Isolation von Protoplasten aus Geweben von 14-Tage alte Keimlinge von Arabidopsis thaliana</em
Summary
Dieses Video zeigt ein Verfahren zur Isolierung von intakten Protoplasten aus Geweben des 14-Tage alte Keimlinge von Arabidopsis. Da die isolierten Protoplasten intakt bleiben für mindestens 96h und sind aus Sämlingen statt einer Monate alten reifen Pflanzen isoliert, beschleunigt dieses Verfahren Assays erfordert intakte Protoplasten.
Abstract
Protoplasten sind Pflanzenzellen, die hatten ihre Zellwände enzymatisch entfernt haben.

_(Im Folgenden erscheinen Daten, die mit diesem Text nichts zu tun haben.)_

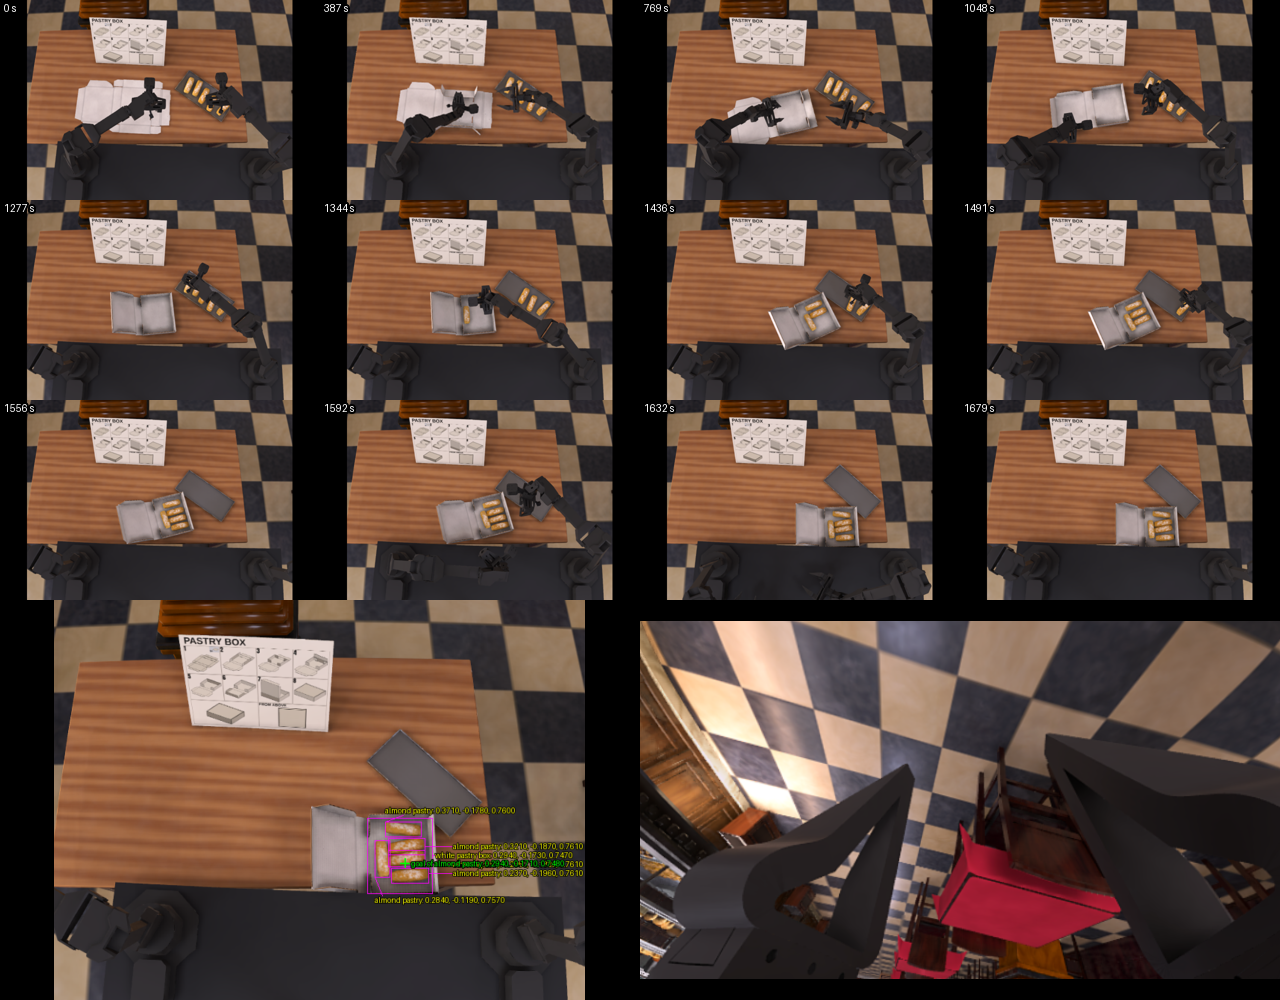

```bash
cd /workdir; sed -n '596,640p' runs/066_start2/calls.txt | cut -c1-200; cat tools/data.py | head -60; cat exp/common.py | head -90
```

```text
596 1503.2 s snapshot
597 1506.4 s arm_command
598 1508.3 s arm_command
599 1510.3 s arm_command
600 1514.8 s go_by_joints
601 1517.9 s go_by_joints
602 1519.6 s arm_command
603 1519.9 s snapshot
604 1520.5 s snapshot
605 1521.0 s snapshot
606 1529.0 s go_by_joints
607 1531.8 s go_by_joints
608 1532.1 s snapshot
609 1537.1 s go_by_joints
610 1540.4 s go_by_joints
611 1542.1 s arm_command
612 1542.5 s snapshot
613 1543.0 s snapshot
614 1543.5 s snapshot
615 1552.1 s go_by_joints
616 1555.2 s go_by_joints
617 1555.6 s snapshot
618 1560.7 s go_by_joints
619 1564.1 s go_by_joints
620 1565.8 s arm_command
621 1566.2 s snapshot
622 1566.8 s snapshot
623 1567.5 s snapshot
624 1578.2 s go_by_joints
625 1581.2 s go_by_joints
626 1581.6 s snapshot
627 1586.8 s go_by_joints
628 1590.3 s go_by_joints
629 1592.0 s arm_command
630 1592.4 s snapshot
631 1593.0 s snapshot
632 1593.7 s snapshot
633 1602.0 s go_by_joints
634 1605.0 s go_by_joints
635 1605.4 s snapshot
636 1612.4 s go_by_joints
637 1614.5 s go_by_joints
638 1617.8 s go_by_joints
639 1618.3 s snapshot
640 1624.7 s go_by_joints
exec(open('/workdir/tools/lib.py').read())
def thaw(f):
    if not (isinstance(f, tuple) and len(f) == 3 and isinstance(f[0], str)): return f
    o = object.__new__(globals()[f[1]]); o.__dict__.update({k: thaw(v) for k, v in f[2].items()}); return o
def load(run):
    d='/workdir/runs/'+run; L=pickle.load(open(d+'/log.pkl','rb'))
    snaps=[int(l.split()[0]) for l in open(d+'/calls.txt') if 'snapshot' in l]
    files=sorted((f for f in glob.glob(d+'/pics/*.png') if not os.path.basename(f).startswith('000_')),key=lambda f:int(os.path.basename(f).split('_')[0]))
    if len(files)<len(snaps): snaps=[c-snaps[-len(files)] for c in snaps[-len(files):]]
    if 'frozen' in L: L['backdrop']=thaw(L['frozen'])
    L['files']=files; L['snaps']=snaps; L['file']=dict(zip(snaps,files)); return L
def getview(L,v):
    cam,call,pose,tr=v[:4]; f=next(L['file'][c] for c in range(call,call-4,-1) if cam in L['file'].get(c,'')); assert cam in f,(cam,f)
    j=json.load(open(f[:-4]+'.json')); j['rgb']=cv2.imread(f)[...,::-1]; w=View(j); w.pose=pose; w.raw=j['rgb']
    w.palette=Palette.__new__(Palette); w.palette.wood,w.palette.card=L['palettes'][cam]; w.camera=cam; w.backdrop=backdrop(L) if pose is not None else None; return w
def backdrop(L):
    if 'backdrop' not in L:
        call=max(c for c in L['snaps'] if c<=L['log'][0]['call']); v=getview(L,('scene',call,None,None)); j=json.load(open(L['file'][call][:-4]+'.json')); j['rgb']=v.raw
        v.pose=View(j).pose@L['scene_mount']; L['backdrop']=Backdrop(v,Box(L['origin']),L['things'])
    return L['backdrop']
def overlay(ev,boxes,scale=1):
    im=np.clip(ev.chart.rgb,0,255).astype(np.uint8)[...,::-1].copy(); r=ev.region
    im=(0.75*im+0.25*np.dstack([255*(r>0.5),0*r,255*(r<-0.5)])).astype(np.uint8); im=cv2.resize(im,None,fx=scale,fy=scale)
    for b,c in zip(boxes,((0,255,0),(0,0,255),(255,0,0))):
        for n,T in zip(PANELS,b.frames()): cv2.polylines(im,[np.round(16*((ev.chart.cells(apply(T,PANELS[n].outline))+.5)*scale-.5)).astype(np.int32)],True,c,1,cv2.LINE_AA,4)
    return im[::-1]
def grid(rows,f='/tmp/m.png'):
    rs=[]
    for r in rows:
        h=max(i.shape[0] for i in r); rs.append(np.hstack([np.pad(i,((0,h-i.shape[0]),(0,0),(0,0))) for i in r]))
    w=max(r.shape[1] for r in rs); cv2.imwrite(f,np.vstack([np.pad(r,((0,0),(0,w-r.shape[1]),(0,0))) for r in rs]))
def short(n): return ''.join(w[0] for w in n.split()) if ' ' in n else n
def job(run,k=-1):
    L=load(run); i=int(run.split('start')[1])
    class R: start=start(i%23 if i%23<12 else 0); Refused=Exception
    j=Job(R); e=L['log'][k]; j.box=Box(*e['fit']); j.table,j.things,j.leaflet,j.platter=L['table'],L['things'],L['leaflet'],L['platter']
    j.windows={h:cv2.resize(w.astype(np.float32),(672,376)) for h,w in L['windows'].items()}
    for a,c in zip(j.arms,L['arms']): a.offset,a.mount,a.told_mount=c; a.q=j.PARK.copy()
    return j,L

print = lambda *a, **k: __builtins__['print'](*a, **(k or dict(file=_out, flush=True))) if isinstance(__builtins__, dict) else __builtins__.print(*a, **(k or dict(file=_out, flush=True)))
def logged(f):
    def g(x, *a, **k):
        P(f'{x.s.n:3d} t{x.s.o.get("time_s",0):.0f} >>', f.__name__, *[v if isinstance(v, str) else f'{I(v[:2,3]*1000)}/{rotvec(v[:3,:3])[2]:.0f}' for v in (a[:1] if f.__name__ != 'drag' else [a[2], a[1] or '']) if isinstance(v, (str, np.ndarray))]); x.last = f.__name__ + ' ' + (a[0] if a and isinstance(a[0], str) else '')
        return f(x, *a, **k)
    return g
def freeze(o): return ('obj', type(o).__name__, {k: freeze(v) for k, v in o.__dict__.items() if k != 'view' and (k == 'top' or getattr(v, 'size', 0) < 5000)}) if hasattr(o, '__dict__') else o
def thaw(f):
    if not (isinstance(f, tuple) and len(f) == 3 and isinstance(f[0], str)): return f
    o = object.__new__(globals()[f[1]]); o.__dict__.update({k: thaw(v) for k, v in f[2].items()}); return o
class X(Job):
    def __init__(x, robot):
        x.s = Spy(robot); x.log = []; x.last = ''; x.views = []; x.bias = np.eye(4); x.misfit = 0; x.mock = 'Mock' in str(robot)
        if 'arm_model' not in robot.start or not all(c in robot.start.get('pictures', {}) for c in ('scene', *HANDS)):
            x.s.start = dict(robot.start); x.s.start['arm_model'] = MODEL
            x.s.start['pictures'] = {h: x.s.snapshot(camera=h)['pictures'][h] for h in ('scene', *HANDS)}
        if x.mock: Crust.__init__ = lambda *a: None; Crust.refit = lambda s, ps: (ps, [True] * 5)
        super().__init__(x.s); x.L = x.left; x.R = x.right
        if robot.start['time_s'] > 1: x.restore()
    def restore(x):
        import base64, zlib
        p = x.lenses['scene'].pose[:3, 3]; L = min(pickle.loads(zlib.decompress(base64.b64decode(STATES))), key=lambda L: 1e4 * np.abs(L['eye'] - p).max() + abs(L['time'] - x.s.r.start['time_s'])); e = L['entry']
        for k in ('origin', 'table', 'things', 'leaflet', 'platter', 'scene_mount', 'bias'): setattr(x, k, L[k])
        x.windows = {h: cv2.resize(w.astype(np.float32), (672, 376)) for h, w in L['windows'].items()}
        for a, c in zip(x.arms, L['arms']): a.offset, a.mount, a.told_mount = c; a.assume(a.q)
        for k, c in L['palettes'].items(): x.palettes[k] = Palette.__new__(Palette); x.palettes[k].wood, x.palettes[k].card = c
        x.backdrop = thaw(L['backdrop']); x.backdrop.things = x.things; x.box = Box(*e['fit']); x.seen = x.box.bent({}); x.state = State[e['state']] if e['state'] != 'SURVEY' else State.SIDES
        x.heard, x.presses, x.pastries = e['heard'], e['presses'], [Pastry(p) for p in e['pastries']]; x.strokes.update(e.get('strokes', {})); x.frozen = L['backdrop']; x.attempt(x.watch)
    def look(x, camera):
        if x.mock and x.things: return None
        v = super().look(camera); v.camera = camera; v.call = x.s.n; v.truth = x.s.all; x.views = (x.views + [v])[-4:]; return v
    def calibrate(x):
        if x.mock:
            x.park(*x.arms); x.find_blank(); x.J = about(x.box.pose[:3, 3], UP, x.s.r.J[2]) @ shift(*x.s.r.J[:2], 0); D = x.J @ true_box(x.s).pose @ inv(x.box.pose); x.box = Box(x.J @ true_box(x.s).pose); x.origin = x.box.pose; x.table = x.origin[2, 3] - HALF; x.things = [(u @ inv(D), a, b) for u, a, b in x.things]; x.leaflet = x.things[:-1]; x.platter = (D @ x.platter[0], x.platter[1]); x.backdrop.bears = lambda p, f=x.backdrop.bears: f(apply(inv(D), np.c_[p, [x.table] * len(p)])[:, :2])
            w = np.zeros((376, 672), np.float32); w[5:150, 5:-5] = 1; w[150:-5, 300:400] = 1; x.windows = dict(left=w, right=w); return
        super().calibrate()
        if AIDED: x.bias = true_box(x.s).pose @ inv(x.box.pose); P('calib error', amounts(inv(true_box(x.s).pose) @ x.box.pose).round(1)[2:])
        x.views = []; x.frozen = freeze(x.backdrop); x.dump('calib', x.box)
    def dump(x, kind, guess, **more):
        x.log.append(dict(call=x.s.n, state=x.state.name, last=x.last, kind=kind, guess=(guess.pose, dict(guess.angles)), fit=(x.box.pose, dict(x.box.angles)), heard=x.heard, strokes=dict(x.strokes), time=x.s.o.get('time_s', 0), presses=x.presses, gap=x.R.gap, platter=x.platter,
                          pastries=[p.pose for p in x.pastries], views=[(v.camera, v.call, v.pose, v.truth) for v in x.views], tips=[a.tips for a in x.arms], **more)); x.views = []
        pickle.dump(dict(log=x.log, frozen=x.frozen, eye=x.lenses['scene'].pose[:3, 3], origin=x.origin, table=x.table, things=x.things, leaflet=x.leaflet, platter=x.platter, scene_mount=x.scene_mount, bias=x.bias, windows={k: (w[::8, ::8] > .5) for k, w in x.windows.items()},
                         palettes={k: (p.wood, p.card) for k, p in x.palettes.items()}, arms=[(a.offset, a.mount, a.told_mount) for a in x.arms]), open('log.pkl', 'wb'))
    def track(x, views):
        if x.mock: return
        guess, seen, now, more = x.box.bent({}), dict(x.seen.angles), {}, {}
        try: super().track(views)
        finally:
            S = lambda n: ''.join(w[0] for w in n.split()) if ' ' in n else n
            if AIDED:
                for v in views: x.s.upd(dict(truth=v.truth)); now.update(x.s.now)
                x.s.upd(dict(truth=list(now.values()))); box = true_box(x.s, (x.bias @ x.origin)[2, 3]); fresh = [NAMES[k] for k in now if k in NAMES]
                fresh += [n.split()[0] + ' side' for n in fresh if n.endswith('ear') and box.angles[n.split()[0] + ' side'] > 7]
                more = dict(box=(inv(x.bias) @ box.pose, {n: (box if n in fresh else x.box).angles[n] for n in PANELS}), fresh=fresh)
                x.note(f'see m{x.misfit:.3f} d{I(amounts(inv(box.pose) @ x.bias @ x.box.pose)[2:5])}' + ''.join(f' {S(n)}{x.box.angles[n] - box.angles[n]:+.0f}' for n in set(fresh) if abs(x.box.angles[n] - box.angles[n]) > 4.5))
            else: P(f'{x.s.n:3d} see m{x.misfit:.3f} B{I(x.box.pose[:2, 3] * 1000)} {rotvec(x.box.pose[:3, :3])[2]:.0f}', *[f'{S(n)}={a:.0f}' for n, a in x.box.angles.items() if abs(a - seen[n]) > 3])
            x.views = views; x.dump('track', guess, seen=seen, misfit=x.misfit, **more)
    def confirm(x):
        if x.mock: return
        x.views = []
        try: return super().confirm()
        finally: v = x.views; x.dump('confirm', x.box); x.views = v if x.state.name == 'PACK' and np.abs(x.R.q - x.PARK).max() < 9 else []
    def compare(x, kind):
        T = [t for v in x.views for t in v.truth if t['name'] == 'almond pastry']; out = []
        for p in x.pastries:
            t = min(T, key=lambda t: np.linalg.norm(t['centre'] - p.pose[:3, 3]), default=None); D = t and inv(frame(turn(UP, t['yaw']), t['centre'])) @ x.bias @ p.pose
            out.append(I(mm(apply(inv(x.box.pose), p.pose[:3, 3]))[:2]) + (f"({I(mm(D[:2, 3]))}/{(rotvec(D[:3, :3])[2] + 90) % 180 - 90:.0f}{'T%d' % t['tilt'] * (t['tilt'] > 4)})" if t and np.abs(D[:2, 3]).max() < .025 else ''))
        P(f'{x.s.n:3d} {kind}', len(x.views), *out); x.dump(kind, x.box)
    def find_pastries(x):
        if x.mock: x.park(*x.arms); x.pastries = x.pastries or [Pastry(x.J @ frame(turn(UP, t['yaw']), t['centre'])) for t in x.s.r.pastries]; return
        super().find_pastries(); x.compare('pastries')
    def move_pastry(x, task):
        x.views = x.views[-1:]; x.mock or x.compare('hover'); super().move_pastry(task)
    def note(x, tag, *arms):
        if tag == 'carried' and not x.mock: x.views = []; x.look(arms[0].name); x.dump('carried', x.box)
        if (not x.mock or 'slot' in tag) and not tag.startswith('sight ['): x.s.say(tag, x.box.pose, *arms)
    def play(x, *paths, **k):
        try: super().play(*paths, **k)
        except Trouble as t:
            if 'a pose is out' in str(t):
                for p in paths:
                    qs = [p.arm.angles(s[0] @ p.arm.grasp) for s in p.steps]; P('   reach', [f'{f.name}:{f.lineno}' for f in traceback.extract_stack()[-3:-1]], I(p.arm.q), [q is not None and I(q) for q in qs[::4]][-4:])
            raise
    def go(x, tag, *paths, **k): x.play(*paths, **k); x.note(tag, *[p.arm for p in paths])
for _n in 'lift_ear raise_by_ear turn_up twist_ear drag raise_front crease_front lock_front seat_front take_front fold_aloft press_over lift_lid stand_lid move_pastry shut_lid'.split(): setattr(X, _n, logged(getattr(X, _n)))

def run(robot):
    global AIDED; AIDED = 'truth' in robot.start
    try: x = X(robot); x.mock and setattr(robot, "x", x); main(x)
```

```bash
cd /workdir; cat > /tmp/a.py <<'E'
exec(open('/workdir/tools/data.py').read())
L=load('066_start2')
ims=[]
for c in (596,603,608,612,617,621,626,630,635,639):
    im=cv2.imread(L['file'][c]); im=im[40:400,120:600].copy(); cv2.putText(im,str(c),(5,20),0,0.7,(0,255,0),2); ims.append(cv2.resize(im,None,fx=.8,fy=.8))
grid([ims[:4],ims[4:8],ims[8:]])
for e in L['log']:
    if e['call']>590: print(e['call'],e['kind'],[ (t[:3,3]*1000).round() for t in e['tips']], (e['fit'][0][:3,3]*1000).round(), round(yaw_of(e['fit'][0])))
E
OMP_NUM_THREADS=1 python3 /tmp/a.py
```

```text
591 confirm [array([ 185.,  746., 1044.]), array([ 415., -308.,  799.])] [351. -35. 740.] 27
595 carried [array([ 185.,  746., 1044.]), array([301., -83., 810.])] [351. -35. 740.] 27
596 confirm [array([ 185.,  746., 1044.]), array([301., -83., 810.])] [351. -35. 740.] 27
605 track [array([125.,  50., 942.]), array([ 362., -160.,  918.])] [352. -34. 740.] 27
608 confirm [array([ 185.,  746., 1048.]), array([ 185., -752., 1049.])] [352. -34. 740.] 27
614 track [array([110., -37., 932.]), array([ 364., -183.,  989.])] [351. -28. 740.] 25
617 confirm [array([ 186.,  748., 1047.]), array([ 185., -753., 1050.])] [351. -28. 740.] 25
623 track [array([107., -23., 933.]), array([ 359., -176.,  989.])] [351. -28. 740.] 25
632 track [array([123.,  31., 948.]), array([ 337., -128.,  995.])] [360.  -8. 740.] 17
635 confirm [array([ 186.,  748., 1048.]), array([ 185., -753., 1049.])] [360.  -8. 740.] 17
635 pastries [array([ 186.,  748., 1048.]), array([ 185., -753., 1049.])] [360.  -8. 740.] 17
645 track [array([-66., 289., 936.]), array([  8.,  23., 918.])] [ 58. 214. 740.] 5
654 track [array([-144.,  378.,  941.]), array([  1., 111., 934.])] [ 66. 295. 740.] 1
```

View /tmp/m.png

Isolation von Protoplasten aus verschiedenen pflanzlichen Geweben wurde erstmals berichtet, mehr als 40 Jahren<sup> 1</sup> Und hat sich seitdem so angepasst, dass eine Vielzahl von zellulären Prozessen, wie subzelluläre Lokalisierung von Proteinen, die Isolierung von intakten Organellen und gezielte Gen-Inaktivierung durch doppelsträngige RNA-Interferenz (RNAi)-Studie<sup> 2-5</sup>. Die meisten der Protoplastenisolierung Protokolle verwenden Blattgewebe von reifen Arabidopsis (zB 35-Tage alte Pflanzen)<sup> 2-4</sup>. Wir modifizierten bestehenden Protokollen durch den Einsatz von 14-Tage alten Arabidopsis-Keimlinge. In diesem Verfahren ergab ein Gramm 14-Tage alte Keimlinge 5 10<sup> 6</sup> -10<sup> 7</sup> Protoplasten, dass intakte mindestens 96 Stunden bleiben. Die Ausbeute an Protoplasten aus Sämlingen ist vergleichbar mit Zubereitungen aus Blättern von Arabidopsis reifen, sondern von 35-36 Tagen, Isolierung von Protoplasten wird in 15 Tagen abgeschlossen. Dies ermöglicht die Verringerung der Zeit und das Wachstum münden, die für die Isolierung von Protoplasten, wenn reifen Pflanzen verwendet werden, erforderlich sind, und beschleunigt den Downstream Studien, dass intakte Protoplasten erfordern.
Protocol
Discussion
Um die hohe Ausbeute an intakten Protoplasten ist es sehr wichtig, um Start-up mit gesunden Pflanzen. Verwenden Sie Filter-sterilisiert Lösungen für die Isolierung von Protoplasten. Beachten Sie, dass Protoplasten zerbrechlich sind. Deshalb, wenn Sie Handling Protoplasten, nicht zu verwechseln, Pipette oder Wirbel zu heftig, da es bremst sie. Stattdessen mischen Protoplasten durch langsam drehende oder Abkleben der Zentrifugenröhrchen. Die beschriebene Vorgehensweise ergeben intakte Protoplasten, die lebensfähig sin…
Divulgazioni
The authors have nothing to disclose.
Acknowledgements
Diese Arbeit wurde von der Cornell University Agricultural Experiment Station (CUAES) NYC-125433 Hatch Grant und Cornell unterstützt Start-Up zum OKV gewährten Zuschusses
Materials
| Material Name | Tipo | Company | Catalogue Number | Comment |
|---|---|---|---|---|
| Murashige and Skoog Basal Salt Mixture (MS) | Sigma | M5524 | ||
| Agar | Sigma | A1296 | ||
| Petri Dishes (100x15mm) | Kreckeler Scientific | 82-4001 | ||
| Cellulase (Onozuka R‐10) | RPI Corp | C32200 | ||
| Macerozyme (R10) | RPI Corp | M22010 | ||
| Cheesecloth wipes | Fisher Scientific | 06-665-29 | ||
| Lab Rotator | Fisher Scientific | 1167152Q | ||
| Allegra X‐15R Centrifuge | VWR | 392932 | ||
| Axioskop2 Plus Microscope | Zeiss |
Riferimenti
- Cocking, E. C. A Method for the Isolation of Plant Protoplasts and Vacuoles. Nature. 187, 962-963 (1960).
- Chen, S., Halkier, B. A. Characterization of glucosinolate uptake by leaf protoplasts of Brassica napus. J Biol Chem. 275, 22955-22960 (2000).
- Robert, S., Zouhar, J., Carter, C., Raikhel, N. Isolation of intact vacuoles from Arabidopsis rosette leaf-derived protoplasts. Nat. Protocols. 2, 259-262 (2007).
- Yoo, S. D., Cho, Y. H., Sheen, J. Arabidopsis mesophyll protoplasts: a versatile cell system for transient gene expression analysis. Nat Protoc. 2, 1565-1572 (2007).
- Zhai, Z., Sooksa-nguan, T., Vatamaniuk, O. K. Establishing RNAi as a reverse genetic approach for gene functional analysis in protoplasts. Plant Phys. 149, 642-652 (2009).